To mitigate the urban heat island (UHI) and release the low carbon potential of green walls, we analyzed the cooling and energy-saving performance of different green wall designs. Envi-met was applied as the main simulation tool, and a pedestrian street named Yuhou Street was selected as the study object. Four designs of walls were summarized and simulated, demonstrating the living wall system (LWS). Super soil had superiority in cooling and energy saving. Outdoor air temperature, indoor air temperature, outside wall surface temperature, and inside wall surface temperature were analyzed. Apart from the outdoor air temperature, the other three temperatures were all significantly affected by the design of green walls.
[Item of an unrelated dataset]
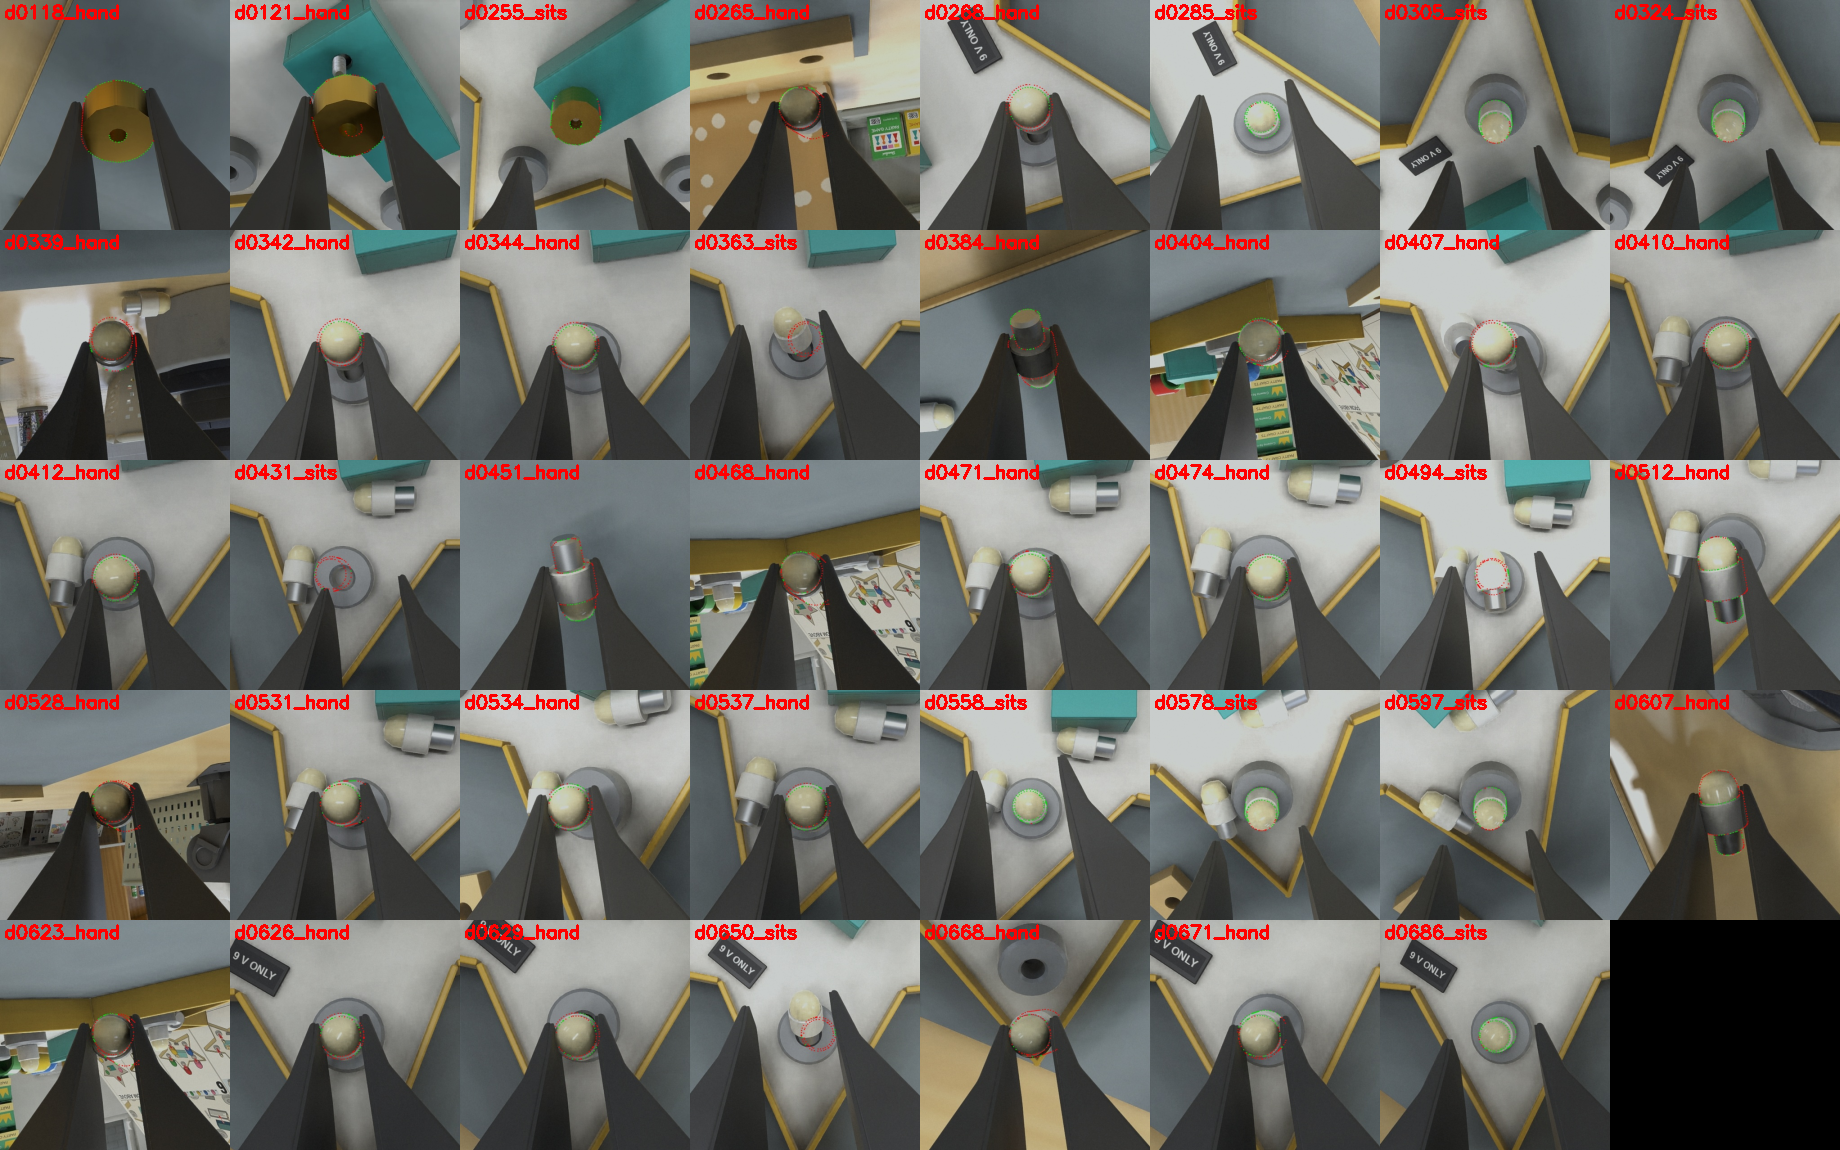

Finally, energy savings in building cavities were determined. The indoor energy saving ratio of the LWS based on super soil reached 19.92%, followed by the LWS based on boxes at 15.37%, and green facades wall at 6.29%. The indoor cooling powers on this typical day showed that the cooling power of the LWS based on super soil was 8267.32 W, followed by the LWS based on boxes at 6381.57 W , and green facades wall at 2610.08 W. The results revealed the difference in cooling and energy-saving performance of different green walls in this typical hot summer area.

Suggested Citation

  • Jiayu Li & Bohong Zheng & Wenquan Shen & Yanfen Xiang & Xiao Chen & Zhiyong Qi, 2019. "Cooling and Energy-Saving Performance of Different Green Wall Design: A Simulation Study of a Block," Energies, MDPI, vol. 12(15), pages 1-17, July.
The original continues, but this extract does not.